In a final conversation with myself I decided I couldn’t be so miserable any more. God didn’t create me to be in a perpetual state of mourning. This had gone on for too long.


I had punished myself for long enough.


God loved me, forgave me, and had work for me to do. I had to get up and get well.


That has almost been a year and a half ago.


Not an easy year and a half. On the other side of mourning is a lot of anger, hurt feelings, additional loss, a totally different kind of mourning, and then, sometime when you aren’t paying attention, the ashes get swept up.


Then, you find yourself out of town late on a Saturday night for an annual family event. You’ve missed church most years on Sunday after that event. You could have made it this year, but no one sets an alarm and everyone oversleeps. Then when you finally wake up and realize church has already started and you can’t make it, you’re sad that you’ve missed church.


And that thought made me smile.


I was actually SAD that I missed church.


I didn’t feel guilty for missing church; I felt disappointed that we missed out. I wasn’t worried about who had to cover my jobs and what complaints I would hear about. I wasn’t concerned about who might think we were looking for a new church or skipping church because we were mad at someone or weren’t truly Christians.


I was simply sad that we had accidentally overslept and missed church.


It was a huge breakthrough for me.


I’m actually happy again. At work. At home. At church.


That last one was hard to type. I’m afraid to say it.


But this evening as I drove home from work I paused as I heard a song on the radio for the first time in a long while.



“Let me see redemption win
Let me know the struggle ends
That you can mend a heart
That’s frail and torn
I wanna know a song can rise
From the ashes of a broken life
And all that’s dead inside can be reborn
Cause I’m worn”
-Worn by Tenth Avenue North


I have. I used to bawl through this song because it was my prayer, but now it is my praise! God can mend a heart no matter how frail and torn! I am singing again…from my heart not from routine! The ashes are being shaped into something new! And that new? It’s beautiful!


Are you struggling? Do you feel alone? Past the point of redemption?


Friend, God has great plans for your life! He’s not done! He can restore, redeem, and renew whatever is broken or worn out in your life.
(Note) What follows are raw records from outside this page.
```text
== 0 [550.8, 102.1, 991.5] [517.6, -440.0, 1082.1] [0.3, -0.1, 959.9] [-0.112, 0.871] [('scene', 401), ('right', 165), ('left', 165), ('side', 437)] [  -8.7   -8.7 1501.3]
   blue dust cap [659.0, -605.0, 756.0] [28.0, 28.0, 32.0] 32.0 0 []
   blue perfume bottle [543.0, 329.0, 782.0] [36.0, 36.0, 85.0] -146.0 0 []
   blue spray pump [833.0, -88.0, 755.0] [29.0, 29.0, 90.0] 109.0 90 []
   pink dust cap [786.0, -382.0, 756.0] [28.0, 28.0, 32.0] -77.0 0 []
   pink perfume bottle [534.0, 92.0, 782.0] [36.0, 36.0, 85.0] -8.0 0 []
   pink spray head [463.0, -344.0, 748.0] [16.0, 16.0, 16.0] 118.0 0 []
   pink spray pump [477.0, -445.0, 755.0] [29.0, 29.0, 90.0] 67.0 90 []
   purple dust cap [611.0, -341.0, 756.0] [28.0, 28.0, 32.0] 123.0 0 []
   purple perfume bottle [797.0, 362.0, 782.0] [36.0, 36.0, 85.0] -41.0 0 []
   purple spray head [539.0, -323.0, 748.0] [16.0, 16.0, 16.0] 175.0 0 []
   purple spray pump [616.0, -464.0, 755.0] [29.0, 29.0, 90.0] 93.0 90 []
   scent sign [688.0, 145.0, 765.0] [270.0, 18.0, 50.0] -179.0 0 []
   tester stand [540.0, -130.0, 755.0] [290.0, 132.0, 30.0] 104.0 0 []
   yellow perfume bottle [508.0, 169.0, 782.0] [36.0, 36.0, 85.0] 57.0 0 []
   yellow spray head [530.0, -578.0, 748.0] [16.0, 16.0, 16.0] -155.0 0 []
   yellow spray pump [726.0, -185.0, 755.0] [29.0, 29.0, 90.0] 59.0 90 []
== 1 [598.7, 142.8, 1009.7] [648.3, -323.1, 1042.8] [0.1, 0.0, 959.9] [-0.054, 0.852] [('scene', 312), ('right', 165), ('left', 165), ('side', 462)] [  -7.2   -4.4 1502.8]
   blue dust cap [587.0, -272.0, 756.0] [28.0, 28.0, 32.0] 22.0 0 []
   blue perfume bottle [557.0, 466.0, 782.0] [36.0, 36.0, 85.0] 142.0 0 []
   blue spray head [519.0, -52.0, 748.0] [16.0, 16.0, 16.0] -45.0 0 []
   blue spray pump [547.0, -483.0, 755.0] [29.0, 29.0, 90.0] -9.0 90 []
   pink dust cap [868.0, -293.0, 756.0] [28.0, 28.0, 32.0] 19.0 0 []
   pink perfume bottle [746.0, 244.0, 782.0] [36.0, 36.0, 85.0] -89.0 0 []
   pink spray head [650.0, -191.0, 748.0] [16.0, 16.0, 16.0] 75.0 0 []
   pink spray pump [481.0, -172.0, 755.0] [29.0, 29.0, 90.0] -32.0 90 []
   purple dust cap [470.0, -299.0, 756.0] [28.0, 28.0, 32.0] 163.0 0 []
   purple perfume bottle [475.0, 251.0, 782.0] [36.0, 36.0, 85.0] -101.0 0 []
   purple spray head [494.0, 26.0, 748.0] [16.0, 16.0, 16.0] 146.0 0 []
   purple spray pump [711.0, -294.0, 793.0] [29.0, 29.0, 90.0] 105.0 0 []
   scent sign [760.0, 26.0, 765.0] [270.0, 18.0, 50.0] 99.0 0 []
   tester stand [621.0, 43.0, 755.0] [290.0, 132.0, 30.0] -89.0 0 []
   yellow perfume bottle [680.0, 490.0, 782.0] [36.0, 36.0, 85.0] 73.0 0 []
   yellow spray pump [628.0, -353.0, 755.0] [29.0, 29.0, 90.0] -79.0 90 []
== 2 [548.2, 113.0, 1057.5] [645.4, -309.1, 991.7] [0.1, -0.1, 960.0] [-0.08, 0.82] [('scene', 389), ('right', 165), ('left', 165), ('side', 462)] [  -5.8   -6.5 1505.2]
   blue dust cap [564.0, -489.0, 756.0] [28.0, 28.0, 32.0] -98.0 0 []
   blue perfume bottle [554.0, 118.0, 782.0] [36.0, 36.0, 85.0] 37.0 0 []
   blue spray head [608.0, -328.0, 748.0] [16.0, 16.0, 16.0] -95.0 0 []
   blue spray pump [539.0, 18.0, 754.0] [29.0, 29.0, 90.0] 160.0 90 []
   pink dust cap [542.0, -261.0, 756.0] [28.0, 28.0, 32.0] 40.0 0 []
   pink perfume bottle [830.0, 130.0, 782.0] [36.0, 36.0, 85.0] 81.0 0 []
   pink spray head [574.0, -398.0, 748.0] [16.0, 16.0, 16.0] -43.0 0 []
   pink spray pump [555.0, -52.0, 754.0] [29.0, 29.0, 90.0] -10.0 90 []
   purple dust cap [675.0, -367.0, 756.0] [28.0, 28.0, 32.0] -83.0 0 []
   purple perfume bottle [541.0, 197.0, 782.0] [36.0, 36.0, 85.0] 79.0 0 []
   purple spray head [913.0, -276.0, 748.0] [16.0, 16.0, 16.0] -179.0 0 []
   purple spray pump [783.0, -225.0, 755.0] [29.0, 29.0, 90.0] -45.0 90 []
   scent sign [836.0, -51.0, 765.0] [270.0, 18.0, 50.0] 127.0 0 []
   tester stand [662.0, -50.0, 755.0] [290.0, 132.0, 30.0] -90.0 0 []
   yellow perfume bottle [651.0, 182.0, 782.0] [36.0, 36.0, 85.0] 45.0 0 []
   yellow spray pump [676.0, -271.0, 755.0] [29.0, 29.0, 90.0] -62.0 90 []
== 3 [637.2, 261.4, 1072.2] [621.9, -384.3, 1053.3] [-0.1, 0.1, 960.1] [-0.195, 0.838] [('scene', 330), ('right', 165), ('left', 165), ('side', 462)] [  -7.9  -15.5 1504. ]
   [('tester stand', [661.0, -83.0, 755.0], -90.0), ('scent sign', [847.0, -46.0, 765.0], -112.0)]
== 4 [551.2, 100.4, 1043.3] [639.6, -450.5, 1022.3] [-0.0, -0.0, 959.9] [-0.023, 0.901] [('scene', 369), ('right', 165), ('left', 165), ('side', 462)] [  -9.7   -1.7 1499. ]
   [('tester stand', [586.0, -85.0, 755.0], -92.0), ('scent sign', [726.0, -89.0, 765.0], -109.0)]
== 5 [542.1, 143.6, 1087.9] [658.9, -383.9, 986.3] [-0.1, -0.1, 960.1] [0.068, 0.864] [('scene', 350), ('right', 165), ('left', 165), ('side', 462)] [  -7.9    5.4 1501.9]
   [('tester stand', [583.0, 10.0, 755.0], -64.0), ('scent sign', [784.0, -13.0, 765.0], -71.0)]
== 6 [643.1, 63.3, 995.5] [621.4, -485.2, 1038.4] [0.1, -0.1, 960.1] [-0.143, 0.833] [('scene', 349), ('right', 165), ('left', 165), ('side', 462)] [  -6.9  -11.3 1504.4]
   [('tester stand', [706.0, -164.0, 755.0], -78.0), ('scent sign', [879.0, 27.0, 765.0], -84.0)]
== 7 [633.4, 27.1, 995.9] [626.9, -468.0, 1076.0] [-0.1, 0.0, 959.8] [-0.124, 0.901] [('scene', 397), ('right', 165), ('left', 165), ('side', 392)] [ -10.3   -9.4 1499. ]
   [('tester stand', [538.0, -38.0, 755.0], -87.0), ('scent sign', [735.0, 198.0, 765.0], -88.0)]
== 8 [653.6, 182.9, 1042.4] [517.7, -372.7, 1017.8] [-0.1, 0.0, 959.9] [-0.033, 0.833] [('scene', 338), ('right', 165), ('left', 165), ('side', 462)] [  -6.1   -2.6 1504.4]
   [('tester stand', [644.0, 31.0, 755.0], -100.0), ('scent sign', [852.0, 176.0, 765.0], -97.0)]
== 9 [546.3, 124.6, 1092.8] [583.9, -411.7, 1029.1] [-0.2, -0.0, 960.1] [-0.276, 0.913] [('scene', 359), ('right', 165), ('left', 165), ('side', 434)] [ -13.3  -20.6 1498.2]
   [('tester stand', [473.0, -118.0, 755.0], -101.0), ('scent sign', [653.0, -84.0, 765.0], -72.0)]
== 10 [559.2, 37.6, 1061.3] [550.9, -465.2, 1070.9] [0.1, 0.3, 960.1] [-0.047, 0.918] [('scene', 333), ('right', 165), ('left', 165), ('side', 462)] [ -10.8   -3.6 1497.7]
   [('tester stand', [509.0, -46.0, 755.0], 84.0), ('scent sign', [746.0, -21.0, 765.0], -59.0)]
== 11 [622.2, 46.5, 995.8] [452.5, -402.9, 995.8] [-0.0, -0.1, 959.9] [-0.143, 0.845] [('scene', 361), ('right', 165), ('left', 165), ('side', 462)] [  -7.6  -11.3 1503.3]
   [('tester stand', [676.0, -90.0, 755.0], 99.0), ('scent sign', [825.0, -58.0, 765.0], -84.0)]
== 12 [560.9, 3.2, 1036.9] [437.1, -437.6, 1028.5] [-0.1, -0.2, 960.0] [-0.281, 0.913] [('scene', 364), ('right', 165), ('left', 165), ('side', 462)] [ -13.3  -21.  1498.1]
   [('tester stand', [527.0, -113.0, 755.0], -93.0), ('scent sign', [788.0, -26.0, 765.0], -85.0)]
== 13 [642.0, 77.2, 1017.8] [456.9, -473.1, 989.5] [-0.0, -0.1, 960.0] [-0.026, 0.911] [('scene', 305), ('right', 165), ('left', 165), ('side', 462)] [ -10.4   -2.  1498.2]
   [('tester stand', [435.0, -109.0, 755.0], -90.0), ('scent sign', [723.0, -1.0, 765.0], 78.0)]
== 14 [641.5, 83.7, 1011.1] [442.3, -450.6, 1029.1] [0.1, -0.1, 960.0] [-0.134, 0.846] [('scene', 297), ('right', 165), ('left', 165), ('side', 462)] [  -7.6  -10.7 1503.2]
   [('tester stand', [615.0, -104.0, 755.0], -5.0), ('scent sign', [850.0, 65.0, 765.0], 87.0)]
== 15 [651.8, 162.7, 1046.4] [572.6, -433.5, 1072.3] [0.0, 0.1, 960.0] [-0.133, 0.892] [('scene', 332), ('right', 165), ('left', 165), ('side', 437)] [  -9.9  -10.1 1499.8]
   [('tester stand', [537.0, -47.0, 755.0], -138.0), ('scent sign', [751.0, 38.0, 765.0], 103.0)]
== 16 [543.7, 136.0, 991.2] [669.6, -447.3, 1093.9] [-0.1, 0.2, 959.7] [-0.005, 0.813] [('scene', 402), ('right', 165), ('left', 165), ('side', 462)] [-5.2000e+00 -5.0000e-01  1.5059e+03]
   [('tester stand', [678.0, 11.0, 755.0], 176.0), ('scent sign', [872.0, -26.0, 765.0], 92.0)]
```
No, there’s no quick fix, magic pill, but if you ask Him, He will do it!


And I don’t want you to have to do it alone. I’d like to help someone out the way I wish someone could have been able to help me. To help bear the burden. To pray you through. To speak words of encouragement, motivation, and, yes, sometimes tough love.

If now is your rock bottom, here’s your sign and your hand up! If you haven’t hit rock bottom, but you’re close enough to see it, don’t wait! Reach up for help now.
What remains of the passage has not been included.